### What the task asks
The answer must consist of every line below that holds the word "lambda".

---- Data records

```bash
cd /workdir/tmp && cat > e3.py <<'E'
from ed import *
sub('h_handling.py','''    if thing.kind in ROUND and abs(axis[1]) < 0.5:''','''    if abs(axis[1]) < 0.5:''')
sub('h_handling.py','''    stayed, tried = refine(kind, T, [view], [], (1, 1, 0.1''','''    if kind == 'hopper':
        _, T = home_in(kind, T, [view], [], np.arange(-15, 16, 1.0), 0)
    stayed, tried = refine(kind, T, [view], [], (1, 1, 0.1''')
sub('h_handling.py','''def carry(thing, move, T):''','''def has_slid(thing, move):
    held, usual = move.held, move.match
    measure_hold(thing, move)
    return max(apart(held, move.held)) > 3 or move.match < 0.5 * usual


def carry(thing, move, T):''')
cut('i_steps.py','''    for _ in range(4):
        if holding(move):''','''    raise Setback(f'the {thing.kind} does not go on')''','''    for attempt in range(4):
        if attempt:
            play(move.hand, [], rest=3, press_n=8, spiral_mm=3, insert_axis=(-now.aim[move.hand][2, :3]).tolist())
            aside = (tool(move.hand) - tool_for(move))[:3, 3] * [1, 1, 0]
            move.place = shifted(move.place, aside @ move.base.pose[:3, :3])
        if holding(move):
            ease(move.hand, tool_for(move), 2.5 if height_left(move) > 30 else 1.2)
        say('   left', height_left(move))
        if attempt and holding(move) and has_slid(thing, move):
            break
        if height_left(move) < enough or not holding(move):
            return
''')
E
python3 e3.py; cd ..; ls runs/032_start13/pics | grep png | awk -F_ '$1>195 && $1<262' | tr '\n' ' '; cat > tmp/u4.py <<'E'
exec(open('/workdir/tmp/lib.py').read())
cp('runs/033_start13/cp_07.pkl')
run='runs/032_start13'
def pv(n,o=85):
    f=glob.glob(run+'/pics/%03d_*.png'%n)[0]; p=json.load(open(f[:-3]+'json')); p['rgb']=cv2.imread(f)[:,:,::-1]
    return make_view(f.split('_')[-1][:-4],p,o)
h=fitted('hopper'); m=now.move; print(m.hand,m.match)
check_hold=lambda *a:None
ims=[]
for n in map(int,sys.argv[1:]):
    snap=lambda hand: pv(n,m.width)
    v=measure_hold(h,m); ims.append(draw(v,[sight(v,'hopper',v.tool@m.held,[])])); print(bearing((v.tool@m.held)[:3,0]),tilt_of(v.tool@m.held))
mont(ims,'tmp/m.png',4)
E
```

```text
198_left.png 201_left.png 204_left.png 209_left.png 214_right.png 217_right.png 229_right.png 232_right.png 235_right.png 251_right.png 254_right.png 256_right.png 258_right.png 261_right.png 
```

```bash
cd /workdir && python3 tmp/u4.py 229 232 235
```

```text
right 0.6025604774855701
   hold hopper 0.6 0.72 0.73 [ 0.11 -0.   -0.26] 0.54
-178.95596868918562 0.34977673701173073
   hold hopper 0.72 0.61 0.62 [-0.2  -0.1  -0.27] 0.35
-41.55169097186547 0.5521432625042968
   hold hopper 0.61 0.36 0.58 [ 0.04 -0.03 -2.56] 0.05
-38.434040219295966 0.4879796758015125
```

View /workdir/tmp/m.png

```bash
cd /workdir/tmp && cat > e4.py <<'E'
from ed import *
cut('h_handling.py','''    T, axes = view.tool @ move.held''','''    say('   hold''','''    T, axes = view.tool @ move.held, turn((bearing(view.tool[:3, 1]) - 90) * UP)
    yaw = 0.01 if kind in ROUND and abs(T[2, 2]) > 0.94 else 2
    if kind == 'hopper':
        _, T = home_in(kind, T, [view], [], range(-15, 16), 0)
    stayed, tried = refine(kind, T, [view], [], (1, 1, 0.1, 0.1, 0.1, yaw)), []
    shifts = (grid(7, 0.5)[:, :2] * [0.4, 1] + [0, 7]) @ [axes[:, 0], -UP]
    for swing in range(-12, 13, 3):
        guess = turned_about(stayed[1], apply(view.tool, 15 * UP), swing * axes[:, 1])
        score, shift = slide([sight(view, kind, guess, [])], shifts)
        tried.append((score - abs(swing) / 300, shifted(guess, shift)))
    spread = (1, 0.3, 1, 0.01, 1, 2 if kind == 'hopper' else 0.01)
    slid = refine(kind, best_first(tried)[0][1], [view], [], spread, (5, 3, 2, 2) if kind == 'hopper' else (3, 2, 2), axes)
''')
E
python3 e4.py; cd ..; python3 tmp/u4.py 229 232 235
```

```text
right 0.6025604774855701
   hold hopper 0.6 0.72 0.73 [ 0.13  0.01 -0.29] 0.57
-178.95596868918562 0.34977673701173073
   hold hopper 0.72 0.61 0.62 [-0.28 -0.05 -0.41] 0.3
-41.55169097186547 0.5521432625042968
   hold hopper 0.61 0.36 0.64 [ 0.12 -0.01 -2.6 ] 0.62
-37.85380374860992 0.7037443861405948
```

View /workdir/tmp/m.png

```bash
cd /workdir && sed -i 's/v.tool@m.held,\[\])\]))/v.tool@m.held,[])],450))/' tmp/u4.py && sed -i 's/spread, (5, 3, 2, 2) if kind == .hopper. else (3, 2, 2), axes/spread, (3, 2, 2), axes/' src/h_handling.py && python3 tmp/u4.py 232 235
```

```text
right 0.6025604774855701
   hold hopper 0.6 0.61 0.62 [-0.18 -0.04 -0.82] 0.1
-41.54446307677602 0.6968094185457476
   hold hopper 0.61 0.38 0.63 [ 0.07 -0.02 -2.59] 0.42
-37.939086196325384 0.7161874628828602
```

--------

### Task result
check_hold=lambda *a:None
    snap=lambda hand: pv(n,m.width)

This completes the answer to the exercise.